Again, we go back to lesson #2 and the conditions we discussed there. On Shabbat, the purpose of our actions makes all the difference (combined with the factor of the benefit being "indirect"). So here, when we bring additional light into the room for our own purposes, we need not be concerned that the light will also shine onto the plants.

(ii) Flowers

Often, people have cut flowers at home on Shabbat. Assuming that the flowers are already in bloom, they are obviously not growing anymore, so most Zoreya questions don't apply to them. If they aren't yet in bloom, then doing anything that will help them bloom would be Zoreya.12

An issue that comes up is whether we are allowed to place flowers in water on Shabbat or replace them once they've been removed.

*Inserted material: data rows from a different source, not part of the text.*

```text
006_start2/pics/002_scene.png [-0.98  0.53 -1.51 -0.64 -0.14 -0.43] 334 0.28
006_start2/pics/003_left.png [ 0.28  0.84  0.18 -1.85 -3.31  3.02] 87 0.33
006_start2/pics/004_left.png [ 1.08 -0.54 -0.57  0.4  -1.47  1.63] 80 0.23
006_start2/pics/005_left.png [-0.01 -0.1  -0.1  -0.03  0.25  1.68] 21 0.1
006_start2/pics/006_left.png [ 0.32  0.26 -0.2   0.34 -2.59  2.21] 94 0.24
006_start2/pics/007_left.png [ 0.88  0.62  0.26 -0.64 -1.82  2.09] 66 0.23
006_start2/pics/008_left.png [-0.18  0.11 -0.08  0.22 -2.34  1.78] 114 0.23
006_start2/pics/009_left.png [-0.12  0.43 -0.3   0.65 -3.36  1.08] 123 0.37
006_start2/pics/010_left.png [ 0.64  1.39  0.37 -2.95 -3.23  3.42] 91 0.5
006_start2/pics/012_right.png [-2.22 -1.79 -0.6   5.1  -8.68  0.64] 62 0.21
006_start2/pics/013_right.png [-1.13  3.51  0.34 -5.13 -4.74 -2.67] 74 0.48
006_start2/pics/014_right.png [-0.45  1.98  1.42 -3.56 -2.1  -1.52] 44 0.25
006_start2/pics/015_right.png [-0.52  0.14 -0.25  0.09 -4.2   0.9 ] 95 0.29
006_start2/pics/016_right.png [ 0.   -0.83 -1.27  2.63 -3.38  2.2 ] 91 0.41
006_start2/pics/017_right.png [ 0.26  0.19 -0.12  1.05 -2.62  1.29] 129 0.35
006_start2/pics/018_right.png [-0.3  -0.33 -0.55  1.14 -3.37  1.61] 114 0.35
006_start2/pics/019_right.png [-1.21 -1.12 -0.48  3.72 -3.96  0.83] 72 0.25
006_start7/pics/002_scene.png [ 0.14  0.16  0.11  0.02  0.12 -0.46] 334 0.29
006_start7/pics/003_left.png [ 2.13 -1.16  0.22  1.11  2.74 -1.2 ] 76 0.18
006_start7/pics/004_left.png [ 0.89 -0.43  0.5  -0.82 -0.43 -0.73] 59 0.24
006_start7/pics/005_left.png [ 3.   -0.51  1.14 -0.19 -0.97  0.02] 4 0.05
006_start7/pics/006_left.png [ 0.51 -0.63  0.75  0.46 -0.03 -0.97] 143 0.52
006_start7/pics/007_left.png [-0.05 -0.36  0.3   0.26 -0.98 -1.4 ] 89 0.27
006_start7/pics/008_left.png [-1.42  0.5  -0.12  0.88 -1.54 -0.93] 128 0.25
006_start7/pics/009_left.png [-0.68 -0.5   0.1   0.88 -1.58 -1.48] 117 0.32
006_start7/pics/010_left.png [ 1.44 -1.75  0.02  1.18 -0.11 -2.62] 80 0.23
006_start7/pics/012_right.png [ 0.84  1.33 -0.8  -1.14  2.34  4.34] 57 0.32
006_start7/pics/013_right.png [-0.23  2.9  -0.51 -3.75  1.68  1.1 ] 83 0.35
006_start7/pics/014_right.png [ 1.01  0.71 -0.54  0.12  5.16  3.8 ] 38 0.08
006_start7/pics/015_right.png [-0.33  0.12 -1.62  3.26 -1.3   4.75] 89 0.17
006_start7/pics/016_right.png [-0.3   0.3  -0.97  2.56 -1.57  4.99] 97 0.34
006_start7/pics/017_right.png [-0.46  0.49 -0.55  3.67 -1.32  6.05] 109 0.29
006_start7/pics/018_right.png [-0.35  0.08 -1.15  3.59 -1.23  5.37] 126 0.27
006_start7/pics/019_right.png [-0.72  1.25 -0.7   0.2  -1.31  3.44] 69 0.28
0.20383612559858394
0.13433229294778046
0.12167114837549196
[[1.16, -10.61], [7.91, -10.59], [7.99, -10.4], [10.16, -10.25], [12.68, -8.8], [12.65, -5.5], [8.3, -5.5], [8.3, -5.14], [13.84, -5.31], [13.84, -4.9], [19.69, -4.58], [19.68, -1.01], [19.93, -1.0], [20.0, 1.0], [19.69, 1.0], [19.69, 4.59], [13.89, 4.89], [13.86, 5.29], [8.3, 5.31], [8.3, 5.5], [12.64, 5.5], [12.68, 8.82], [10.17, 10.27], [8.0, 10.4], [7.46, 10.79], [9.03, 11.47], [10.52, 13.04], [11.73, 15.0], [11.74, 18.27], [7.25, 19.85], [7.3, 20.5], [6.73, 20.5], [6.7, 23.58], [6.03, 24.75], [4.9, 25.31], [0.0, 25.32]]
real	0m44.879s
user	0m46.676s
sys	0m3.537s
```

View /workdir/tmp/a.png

The halacha decided that putting flowers in water for the first time is considered a tircha – that is, effort not in the spirit of Shabbat, and which should not be done on Shabbat. (Some also say that it appears too much like actual Zoreya).13 In practice, then, we do not do this on Shabbat. And, for the same reason, we do not refill the water in a vase containing flowers on Shabbat.

What about putting fully opened flowers that were already in water back in the water if they've been removed? This is permitted in case of need, i.e. to save the flowers from withering. Here, there is no tircha factor, and the flowers can't grow any more, so there is no reason to prohibit this action.14

(iii) Growing items in water (hydroponics)

Since the principle behind Zoreya is enhancing the growth of any plant life, it also applies to plants that are not growing in soil. Thus, for example, taking an avocado pit and germinating it in water is considered an act of Zoreya. The same goes for placing bean sprouts, lima beans, or similar items in water or in moistened material. We do these activities to make the plants grow, and so they are covered by this labor category.15

Summary and Review

We've learned that any action that is intended to enhance the growth of a plant (or the like) is considered 'sowing a seed' (Zoreya) on Shabbat.

Zoreya is relevant to things growing outdoors or indoors.

Common Zoreya-related examples include

  • watering a plant
  • pouring water onto the grass
  • dropping seeds on the ground
  • opening curtains to let in sunlight for the benefit of a houseplant
  • putting unopened flowers into water
  • sprouting something in water (even without soil)

Finally, we should mention that moving any part of an attached plant is problematic on Shabbat, due to the prohibition of 'uprooting' (Kotzer) and/or Muktzeh. These categories will be explained in detail later in the course.

  1. Pronounced zo-RAY-ah.
  2. Recall a similar condition regarding the melacha of Choresh. See lesson #3.
  3. When we use the term plants in this lesson, we mean any form of plant life. Sometimes, we will use the word ‘tree’ when it seems more appropriate; there, too, all forms of plant life are meant.
  4. Orach Chaim 336:3, with Mishnah Berurah 26; Halachos of Shabbos, V:C.1 (p. 57).
  5. Orach Chaim 336:4, with Mishnah Berurah 31-2.
  6. Orach Chaim 357:1, with Mishnah Berurah 8; Shemirat Shabbat K’Hilchato 12:18 (51).
  7. This is based on several of the conditions we discussed in lesson #2. See 39 Melochos, p. 270 and footnotes cited there.
  8. Kaf HaChaim (Orach Chaim 336:3, 29).
  9. Halachos of Shabbos V:F.1 (p. 62).
  10. This reasoning would also apply to any changes in the room’s air or temperature for the benefit of the plants.
  11. We would have a problem opening the shades if the houseplants are actually touching the curtains. This is because, in this situation, the plants will get a direct hit from the sunlight. See 39 Melochos, p. 274.
  12. Orach Chaim 336:11.
  13. 39 Melochos, p. 276.
  14. Shemirat Shabbat K’Hilchato 26:26 (91); 39 Melochos, p. 276.